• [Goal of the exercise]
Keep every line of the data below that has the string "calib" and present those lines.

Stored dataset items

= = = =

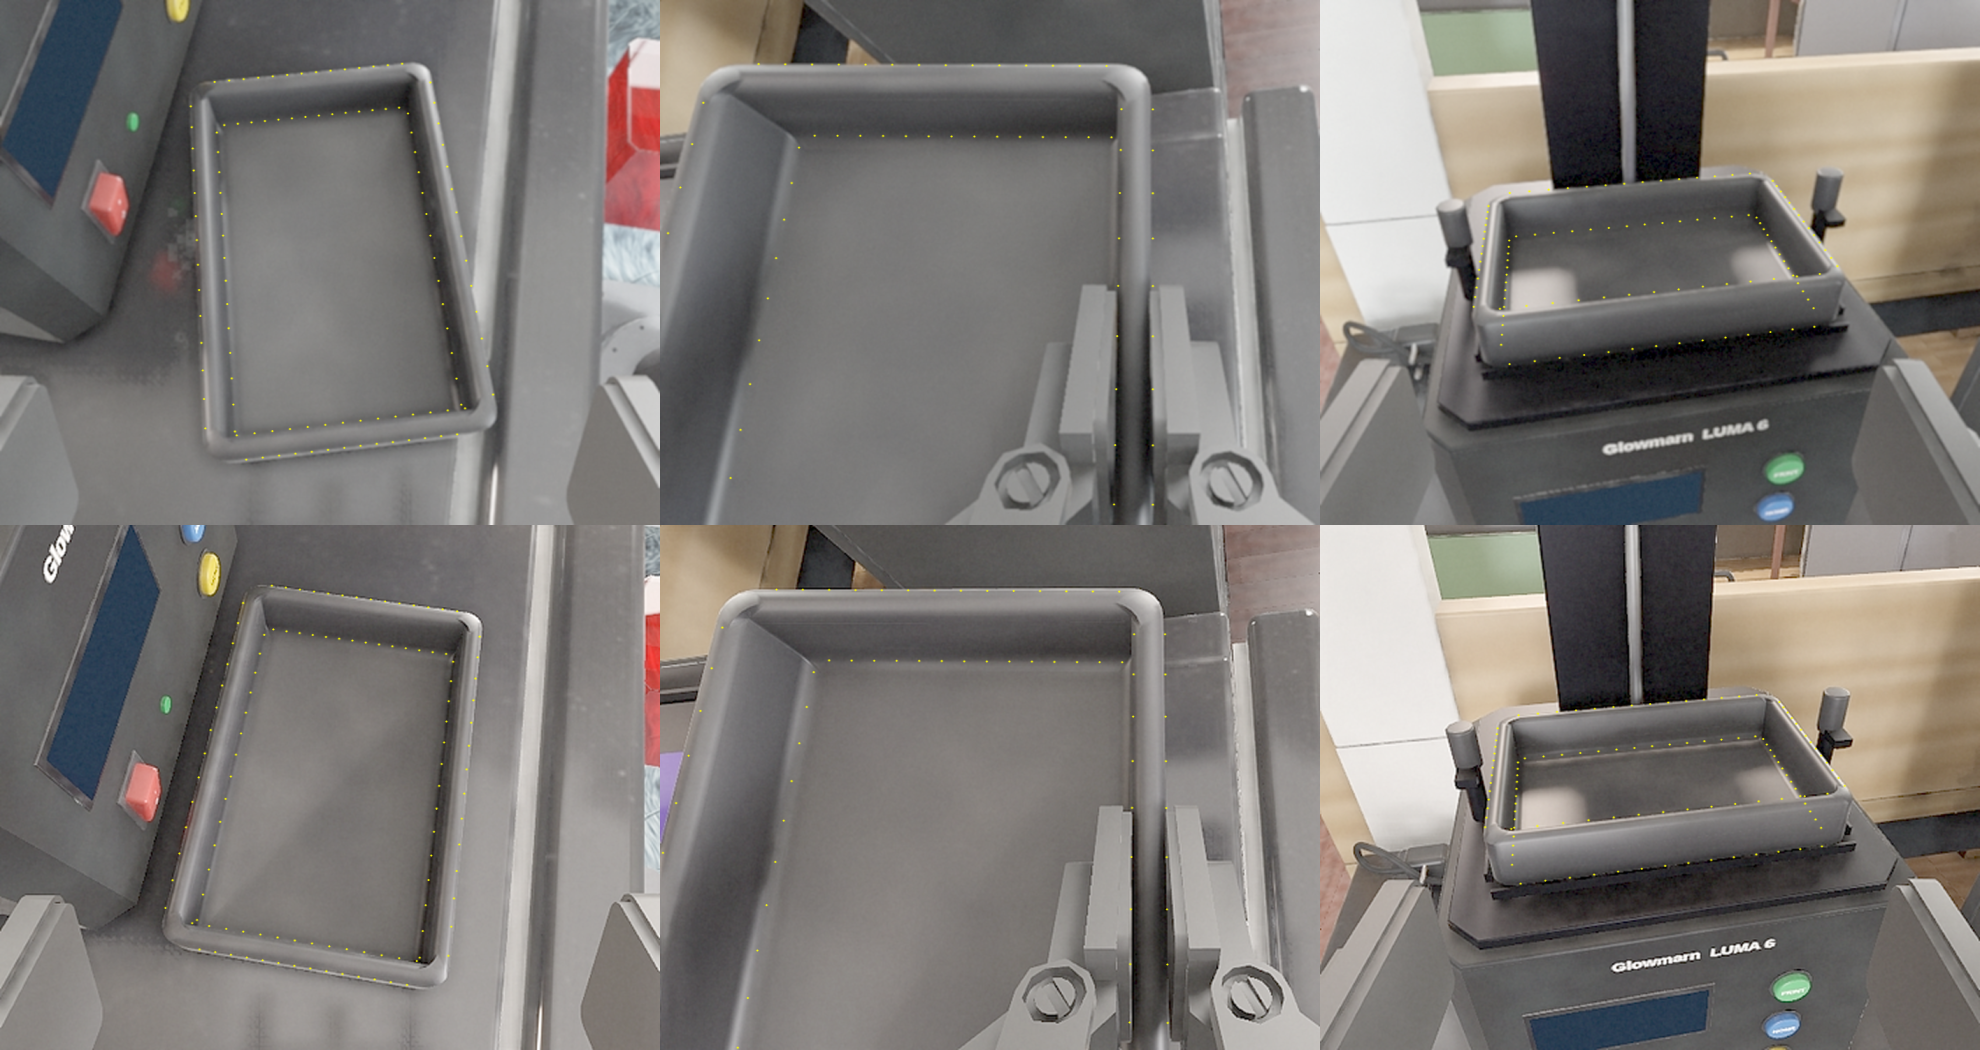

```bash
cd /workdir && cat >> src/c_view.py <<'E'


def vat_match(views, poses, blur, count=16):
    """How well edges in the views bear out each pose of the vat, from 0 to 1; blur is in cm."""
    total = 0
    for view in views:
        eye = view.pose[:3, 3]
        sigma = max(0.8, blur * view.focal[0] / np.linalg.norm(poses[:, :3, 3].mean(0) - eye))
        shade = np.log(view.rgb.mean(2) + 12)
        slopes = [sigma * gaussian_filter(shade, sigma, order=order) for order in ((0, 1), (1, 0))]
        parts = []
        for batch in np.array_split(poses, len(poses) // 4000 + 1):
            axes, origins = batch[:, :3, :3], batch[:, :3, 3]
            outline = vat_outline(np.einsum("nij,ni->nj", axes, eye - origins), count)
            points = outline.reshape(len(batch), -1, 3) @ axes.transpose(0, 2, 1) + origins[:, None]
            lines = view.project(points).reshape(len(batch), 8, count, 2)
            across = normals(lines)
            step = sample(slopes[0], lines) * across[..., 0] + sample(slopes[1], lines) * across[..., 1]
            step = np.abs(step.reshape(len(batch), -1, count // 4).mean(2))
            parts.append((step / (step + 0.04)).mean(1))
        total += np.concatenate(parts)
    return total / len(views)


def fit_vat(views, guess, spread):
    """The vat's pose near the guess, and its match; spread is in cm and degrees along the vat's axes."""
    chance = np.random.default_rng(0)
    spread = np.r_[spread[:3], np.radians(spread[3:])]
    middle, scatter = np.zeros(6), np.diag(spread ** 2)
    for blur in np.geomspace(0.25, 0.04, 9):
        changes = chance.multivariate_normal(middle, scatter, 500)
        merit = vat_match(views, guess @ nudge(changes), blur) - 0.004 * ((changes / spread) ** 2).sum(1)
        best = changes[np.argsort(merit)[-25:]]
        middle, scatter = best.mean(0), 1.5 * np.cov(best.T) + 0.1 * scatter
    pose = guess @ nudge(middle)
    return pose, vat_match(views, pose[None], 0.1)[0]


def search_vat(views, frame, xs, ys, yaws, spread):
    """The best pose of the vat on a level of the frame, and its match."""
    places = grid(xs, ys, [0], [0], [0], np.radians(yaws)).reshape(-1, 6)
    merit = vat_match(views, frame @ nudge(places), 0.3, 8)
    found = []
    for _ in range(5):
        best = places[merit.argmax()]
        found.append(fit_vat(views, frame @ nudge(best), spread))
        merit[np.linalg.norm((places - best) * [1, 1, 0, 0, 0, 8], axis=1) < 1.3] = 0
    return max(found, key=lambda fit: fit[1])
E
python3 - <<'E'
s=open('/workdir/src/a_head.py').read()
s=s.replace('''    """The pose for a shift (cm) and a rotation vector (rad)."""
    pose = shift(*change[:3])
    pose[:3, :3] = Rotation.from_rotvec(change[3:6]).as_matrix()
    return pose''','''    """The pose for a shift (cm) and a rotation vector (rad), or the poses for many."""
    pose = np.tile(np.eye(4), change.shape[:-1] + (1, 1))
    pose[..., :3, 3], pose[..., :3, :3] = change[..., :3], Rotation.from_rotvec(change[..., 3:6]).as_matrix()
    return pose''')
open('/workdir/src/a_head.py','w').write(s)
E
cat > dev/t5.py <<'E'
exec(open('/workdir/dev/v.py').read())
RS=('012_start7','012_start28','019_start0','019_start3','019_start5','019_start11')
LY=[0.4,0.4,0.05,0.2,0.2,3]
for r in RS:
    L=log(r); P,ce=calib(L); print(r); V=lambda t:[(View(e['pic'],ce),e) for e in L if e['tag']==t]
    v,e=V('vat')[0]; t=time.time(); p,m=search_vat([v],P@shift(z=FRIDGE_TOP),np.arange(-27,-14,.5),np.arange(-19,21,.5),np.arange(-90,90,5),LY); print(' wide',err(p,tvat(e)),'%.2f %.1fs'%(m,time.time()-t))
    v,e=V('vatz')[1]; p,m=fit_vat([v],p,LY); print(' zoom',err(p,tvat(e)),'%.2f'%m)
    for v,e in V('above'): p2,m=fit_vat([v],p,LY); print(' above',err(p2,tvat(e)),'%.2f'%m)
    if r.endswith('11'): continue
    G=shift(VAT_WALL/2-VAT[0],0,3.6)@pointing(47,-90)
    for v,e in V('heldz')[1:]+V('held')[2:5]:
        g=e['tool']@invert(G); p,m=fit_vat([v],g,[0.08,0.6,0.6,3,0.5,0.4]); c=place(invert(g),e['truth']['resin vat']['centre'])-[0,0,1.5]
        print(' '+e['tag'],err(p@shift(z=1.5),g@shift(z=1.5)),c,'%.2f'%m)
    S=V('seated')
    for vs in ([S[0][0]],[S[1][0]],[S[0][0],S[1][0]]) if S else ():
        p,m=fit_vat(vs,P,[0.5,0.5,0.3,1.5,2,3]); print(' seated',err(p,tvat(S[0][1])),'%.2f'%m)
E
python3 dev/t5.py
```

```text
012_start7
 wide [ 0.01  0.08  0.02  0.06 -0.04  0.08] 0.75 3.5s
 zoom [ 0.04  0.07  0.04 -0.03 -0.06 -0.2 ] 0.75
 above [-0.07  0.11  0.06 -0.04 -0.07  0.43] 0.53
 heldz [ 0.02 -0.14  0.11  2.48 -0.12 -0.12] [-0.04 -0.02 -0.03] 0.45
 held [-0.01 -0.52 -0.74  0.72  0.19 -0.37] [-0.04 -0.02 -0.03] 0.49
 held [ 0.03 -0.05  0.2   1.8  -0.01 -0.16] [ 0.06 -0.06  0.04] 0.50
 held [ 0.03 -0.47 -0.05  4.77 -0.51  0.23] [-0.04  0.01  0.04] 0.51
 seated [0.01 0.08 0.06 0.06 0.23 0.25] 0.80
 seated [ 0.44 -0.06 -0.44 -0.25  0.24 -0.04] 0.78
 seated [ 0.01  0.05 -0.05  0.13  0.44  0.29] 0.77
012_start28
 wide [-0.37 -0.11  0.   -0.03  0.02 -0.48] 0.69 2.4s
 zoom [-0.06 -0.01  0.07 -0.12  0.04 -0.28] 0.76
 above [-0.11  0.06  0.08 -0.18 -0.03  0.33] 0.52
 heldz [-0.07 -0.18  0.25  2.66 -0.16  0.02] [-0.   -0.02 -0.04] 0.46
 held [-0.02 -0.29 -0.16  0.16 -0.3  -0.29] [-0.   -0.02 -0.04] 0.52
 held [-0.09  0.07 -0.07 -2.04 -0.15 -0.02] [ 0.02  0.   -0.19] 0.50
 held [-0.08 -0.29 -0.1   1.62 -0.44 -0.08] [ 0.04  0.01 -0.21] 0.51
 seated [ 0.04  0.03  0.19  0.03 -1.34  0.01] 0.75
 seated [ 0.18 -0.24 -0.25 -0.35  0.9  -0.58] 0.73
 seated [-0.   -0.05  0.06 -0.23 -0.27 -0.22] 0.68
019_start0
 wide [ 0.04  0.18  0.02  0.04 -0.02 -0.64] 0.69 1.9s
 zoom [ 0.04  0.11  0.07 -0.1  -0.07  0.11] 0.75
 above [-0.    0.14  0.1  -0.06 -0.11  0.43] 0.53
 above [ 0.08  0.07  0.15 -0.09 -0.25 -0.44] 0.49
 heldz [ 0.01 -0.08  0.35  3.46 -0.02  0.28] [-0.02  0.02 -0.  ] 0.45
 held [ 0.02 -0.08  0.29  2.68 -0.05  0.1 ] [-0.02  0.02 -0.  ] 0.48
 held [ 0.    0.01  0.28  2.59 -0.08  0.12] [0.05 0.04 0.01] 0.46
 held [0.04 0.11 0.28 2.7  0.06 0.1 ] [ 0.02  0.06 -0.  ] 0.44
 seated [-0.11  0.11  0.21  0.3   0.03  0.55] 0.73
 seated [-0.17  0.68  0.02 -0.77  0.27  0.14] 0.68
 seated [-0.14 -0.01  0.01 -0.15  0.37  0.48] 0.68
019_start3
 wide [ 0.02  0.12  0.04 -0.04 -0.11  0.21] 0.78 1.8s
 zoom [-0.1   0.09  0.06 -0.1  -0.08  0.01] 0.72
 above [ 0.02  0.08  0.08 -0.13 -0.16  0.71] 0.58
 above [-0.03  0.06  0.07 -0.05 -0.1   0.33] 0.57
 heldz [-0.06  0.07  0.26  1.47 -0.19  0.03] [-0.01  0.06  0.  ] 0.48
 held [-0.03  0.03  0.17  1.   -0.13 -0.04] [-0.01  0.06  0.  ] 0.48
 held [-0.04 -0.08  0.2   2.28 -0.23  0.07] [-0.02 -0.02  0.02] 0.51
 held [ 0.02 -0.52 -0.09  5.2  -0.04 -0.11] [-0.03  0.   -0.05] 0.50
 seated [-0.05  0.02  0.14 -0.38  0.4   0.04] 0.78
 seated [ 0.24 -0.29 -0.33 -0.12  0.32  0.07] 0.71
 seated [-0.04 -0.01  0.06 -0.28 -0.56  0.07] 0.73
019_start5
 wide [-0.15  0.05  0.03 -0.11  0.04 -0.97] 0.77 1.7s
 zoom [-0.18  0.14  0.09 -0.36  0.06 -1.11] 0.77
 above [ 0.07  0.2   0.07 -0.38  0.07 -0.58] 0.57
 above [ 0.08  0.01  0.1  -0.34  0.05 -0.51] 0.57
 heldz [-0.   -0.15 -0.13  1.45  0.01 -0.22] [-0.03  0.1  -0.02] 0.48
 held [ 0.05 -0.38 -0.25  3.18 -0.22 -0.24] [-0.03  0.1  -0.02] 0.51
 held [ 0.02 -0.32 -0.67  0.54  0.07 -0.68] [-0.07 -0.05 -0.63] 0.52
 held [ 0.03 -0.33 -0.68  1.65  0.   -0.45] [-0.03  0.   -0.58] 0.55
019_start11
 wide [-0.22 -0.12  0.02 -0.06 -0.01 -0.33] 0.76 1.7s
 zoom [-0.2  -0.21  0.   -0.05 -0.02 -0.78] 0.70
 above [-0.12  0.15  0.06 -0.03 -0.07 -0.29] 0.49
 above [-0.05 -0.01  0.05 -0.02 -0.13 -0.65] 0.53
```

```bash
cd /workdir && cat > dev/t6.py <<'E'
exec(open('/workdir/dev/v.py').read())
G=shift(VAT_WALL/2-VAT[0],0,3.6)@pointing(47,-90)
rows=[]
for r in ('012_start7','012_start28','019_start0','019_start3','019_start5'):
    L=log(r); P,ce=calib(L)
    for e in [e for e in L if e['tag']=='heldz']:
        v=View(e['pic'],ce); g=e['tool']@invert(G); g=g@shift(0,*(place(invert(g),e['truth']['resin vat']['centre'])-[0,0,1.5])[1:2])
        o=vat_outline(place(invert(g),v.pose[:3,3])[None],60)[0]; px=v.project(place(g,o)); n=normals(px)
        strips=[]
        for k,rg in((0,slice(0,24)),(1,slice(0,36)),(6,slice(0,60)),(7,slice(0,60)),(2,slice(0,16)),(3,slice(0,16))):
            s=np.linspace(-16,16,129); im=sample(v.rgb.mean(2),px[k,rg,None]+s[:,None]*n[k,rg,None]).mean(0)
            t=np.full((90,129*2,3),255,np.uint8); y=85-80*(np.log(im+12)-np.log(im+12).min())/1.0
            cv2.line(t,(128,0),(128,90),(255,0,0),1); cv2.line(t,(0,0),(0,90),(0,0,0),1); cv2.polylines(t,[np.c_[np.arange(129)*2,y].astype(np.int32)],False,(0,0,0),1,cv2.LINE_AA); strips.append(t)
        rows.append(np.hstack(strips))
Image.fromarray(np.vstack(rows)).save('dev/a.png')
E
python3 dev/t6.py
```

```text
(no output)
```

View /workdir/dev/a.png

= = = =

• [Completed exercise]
    L=log(r); P,ce=calib(L); print(r); V=lambda t:[(View(e['pic'],ce),e) for e in L if e['tag']==t]
    L=log(r); P,ce=calib(L)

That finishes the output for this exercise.